Für uns bedeutet diese Dimension von Umweltpolitik die soziale Komponente mit zu denken und alle Interessen zu berücksichtigen. Nicht nur die „pressure-groups“ derjenigen, die sich
Gehör verschaffen, müssen berücksichtigt werden, sondern auch diejenigen die in der Gesellschaft keine Artikulationsmaschine finden.
Ziel unseres Verständnisses von Environmental Justice ist – gerade auf lokaler Ebene – die
• Verhinderung/Reduzierung der Entstehung neuer Umweltbelastungen
• Beseitigung vorhandener Umweltbelastungen nach dem Verursacherprinzip (im Ausnahmefall, falls der Verursacher nicht mehr greifbar ist, nach dem Gemeinlastenprinzip)
• gerechte Verteilung und Kompensation von nicht vermeid- oder eliminierbaren Umweltbelastungen auf verschiedene soziale Gruppen: vor allem soziale Schichten, ethnische Gruppen und BewohnerInnen verschiedener Regionen
• Gleichbehandlung verschiedener sozialer Gruppen bei Vermeidung, Feststellung, Sanierung und Entschädigung von Umweltbelastungen
Besonders wichtig ist die Beseitigung von vorhandenen Umweltbelastungen und die Verhinderung von neuen. Die Zeit der großen Infrastrukturprojekte und der energieverschwendenden Industrie ist längst vorbei. Die GRÜNE JUGEND HESSEN bekennt sich zu zur radikalem Schutz ihrer Umwelt zum Wohle aller und gerade für die sozialbenachteiligten Gruppierungen in unserer Gesellschaft.

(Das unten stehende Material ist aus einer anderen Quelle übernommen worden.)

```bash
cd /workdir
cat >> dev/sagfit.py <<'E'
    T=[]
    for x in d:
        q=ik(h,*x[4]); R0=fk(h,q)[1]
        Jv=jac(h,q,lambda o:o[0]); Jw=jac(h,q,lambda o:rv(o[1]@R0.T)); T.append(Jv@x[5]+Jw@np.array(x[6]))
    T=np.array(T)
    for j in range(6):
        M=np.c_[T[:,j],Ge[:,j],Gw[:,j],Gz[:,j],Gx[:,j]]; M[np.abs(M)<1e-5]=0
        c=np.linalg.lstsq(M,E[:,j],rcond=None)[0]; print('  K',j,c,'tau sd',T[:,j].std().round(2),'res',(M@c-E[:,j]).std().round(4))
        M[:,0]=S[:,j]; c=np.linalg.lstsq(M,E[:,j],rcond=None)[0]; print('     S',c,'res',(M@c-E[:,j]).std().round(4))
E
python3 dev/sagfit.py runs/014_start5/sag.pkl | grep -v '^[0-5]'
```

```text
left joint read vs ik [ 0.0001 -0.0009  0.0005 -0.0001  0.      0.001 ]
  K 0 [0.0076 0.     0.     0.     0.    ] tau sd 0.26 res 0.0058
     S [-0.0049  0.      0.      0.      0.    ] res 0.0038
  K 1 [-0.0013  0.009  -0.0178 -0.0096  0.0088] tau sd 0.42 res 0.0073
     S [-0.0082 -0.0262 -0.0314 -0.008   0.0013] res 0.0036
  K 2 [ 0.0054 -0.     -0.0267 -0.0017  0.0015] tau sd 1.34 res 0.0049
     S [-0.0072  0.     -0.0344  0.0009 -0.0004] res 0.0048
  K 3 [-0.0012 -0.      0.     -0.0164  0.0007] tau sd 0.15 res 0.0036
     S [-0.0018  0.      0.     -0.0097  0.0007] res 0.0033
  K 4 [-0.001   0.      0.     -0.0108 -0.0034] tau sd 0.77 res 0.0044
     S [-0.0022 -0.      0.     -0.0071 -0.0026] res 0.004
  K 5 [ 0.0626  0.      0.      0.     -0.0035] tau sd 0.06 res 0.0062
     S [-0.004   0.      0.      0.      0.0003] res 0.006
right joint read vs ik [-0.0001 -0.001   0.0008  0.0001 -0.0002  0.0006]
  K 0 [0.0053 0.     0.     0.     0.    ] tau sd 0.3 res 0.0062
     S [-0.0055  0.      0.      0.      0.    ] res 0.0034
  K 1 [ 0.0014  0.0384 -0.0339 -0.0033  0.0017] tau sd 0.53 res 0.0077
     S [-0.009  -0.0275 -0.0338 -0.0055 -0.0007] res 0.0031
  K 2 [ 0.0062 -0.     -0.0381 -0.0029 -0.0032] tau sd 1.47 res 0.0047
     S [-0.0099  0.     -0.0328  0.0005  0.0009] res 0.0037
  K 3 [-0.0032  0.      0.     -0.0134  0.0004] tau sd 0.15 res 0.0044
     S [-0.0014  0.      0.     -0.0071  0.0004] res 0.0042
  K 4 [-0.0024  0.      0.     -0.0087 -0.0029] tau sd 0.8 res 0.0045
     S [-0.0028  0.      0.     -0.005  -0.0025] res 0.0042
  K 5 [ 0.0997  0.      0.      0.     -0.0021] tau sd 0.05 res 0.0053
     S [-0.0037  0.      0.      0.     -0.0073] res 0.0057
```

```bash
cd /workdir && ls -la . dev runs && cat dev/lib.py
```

Gerade Landkreise, Städte und Gemeinden stehen durch unsere Forderungen vor großen Herausforderungen. Die soziale Schere wird nicht länger nur zwischen sozialen Faktoren wie ökonomischer Herkunft und Bildungsgrad bemessen, sondern auch nach nicht immer sichtbaren ökologischen Faktoren. Wenn zum Beispiel, wie in Kassel, das Stadtklima durch die Ausweisung und Bebauung eines
neuen Gewerbegebietes (Langes Feld) bedroht ist, darf Politik ökonomischen Interessen der ökologischen Verantwortung gegenüber keinen Vorrang einräumen, sondern muss sich von diesem Großprojekt verabschieden und die Stadträume dezentral und umweltschonend erschließen. Bevor solche Projekte überhaupt diskutiert werden können, muss es in Zukunft genaue Auskünfte über bereits bestehende Umweltbelastungen geben. Die Zusammenlegung der Aufgabenbereiche von Gesundheitspolitik und Umweltpolitik hat in Frankfurt am Main zum Beispiel dazu geführt, dass zumindest durch eine strukturierte Berichterstattung, die bisher unzureichende Datenlage zu sozial ungleich verteilten Umweltbelastungen und Gesundheitsrisiken behoben wird. Diesen Ansatz sollten die hessischen Kreise und Kommunen aufgreifen und weiterentwickeln, um in Zukunft dieser Ungerechtigkeit entgegenzutreten. Die GJH fordert auch die hessischen Grünen und die Landtagsfraktion dazu auf, in Zukunft Umwelt-, Sozial- und Gesundheitspolitik in dieser Dimension nicht länger getrennt voneinander zu denken und zu artikulieren, sondern Konzepte zu entwickeln, die diese Teilbereiche
vereinen. Leider hat die Landtagsfraktion bislang wenig neue Ansätze von zukunftsfähiger Umweltpolitik artikuliert. Für die Grünen ist es zu wenig, sich im Bereich der Umweltpolitik mit
den Themen Energie und Verkehr zu profilieren. Auch die anderen Dimensionen, die wir neben Naturschutz, Tierschutz, nachhaltiger Landwirtschaft u.a. um die Dimension der umweltbezogenen Gerechtigkeit ergänzen, müssen weiterhin starke Berücksichtigung finden. Die GJH fordert die hessischen GRÜNEN auf, diese Themen wieder mehr in den Vordergrund zu stellen.